Biographical details
- Born: June 16, 1974 (age 52) Boston, Massachusetts, U.S.

Playing career
- 1992–1996: North Carolina Central
- Position: Shooting guard

Coaching career (HC unless noted)
- 2004–2007: Sanderson HS
- 2007–2009: North Carolina Central (asst.)
- 2009–present: North Carolina Central

Head coaching record
- Overall: 300–246 (.549) (college) 59–25 (.702) (high school)
- Tournaments: 0–4 (NCAA Division I) 0–1 (NIT)

Accomplishments and honors

Championships
- 4 MEAC regular season (2014, 2015, 2017, 2020) 4 MEAC tournament (2014, 2017–2019)

Awards
- 2x MEAC Coach of the Year (2014, 2017)

= LeVelle Moton =

American basketball player & coach (born 1974)

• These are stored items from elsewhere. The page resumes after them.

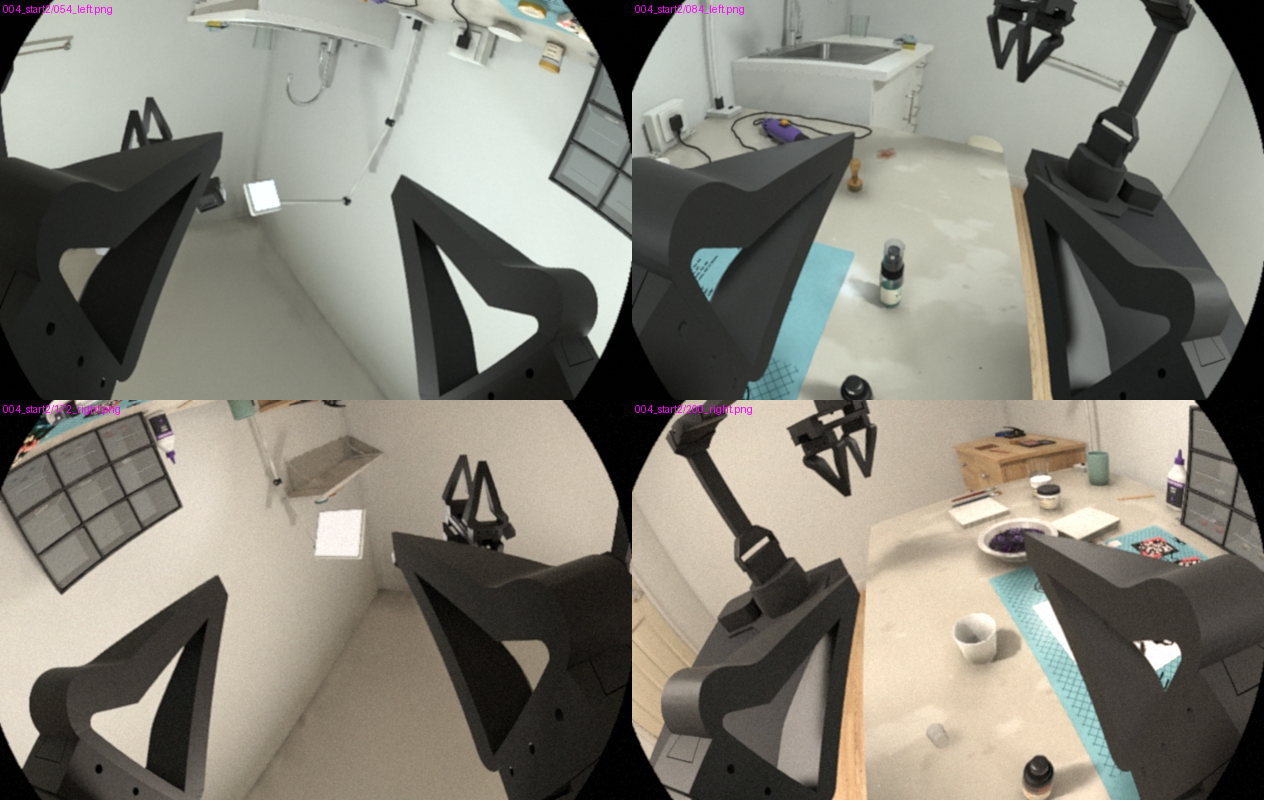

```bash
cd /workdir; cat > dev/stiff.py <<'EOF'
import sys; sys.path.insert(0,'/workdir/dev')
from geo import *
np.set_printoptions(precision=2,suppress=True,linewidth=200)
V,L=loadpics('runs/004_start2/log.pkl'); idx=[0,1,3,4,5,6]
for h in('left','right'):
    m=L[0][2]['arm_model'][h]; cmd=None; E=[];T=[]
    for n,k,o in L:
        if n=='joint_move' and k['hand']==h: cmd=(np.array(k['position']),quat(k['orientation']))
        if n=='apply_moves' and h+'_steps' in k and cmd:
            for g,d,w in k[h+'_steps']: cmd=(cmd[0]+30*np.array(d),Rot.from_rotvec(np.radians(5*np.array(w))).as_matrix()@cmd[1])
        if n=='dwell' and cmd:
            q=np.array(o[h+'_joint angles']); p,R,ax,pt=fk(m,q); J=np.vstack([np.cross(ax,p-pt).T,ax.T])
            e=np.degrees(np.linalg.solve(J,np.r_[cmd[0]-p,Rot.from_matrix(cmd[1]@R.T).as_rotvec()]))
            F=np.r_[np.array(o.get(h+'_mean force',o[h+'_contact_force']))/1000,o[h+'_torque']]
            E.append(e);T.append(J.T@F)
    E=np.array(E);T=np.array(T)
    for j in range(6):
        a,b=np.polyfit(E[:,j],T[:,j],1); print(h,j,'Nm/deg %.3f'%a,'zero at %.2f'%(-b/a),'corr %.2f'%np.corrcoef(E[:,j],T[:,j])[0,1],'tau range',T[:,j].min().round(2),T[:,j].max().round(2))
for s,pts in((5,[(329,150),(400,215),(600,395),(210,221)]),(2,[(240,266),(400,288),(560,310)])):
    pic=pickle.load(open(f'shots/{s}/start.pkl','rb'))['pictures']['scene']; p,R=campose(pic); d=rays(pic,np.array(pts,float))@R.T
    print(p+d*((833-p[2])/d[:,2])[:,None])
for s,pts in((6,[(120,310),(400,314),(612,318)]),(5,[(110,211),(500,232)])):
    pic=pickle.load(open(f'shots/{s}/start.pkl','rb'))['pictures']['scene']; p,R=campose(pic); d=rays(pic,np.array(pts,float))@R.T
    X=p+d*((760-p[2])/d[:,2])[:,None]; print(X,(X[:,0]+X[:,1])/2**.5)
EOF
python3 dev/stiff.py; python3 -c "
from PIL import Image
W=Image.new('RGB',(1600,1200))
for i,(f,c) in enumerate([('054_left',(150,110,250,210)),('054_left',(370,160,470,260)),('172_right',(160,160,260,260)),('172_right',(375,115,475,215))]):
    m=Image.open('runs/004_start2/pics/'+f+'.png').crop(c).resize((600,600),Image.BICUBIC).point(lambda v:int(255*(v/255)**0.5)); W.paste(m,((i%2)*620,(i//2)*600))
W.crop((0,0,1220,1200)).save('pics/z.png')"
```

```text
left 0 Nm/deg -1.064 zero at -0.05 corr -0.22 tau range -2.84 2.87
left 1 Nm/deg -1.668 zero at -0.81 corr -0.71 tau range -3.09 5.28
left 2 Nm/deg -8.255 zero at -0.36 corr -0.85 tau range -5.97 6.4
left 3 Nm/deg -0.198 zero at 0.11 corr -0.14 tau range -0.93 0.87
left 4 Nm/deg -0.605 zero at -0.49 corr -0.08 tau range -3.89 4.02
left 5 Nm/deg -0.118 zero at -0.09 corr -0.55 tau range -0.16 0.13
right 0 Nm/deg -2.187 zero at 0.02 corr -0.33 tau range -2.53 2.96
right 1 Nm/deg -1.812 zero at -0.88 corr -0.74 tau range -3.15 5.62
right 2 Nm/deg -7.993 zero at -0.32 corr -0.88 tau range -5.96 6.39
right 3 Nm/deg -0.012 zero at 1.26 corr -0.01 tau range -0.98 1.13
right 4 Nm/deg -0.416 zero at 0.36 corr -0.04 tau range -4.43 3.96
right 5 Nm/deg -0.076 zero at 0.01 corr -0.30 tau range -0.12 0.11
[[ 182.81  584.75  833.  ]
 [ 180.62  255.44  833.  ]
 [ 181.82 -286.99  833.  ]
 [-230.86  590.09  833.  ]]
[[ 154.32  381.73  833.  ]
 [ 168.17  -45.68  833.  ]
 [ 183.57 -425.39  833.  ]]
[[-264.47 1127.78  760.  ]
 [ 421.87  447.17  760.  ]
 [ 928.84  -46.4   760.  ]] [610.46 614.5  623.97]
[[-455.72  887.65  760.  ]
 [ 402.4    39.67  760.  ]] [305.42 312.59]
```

LeVelle DeShea Moton (born June 16, 1974) is an American college basketball coach and the current head coach of the men's basketball team at North Carolina Central University. He was a former player at North Carolina Central, having graduated in 1996.

== Early life ==
Moton was born in Boston, Massachusetts on June 16, 1974. He and his older brother Earl were raised in the Orchard Park housing projects, the same projects as R&B group New Edition. His mother and grandmother raised LeVelle and his brother in the rough era of the crack epidemic. One time, as a youth, Moton attempted to sell drugs to provide for his family, a local druglord told other dealers he would punish them if they hired Moton. Hattie, his mother, decided to move her sons out of Boston to try and give them a better life and moved to Raleigh, North Carolina. Moton attended Daniels Middle School, where his jersey is retired, and went on to play at Enloe High School. He and his family lived in Lane Street projects which was right down the street from the Boys Club of Raleigh. Moton started attending the Boys Club and credits it with being one of the things that saved his life and kept him off the streets. There, he encountered Ron Williams, who became a father figure to him. For over 30 years Coach Williams has been an intimate part of Moton's life. Serving as a mentor, advisor and friend, Coach Williams and the Boys Club were a refuge for Moton and many other youth in the neighborhood, including future NBA star PJ Tucker.

== High school ==
He was a three-year letter-winner (1989–92) under head coach Frank Williams. Named All-Conference ('90-'92), All-State ('92), Cap5 Player of the Year ('92), Triangle Player for the Year ('92), and McDonalds's All-American Honorable Mention ('92). Two-time Conference Champions. (89–90) As a sophomore, averaged 11.2 points and 5.0 rebounds per game. Tallied game high 23 points versus Apex High. (90–91) As a junior, averaged 23.1 points and 6.0 rebounds per contest. Scored game-high 38 points against Millbrook. (91–92)As a senior, averaged 29.4 points and 7.0 rebounds per game. Racked-up game high 51 points versus Cary High School.

== College ==
From 1992–1996 Moton was a standout player at North Carolina Central University in Durham, North Carolina. In 1996, he graduated from NCCU with a bachelor's degree in recreation administration. Moton became the school's third all-time leading scorer with 1,714 points during his historic hardwood career as an Eagle from 1992–96, earning the nickname "Poetry 'n Moton."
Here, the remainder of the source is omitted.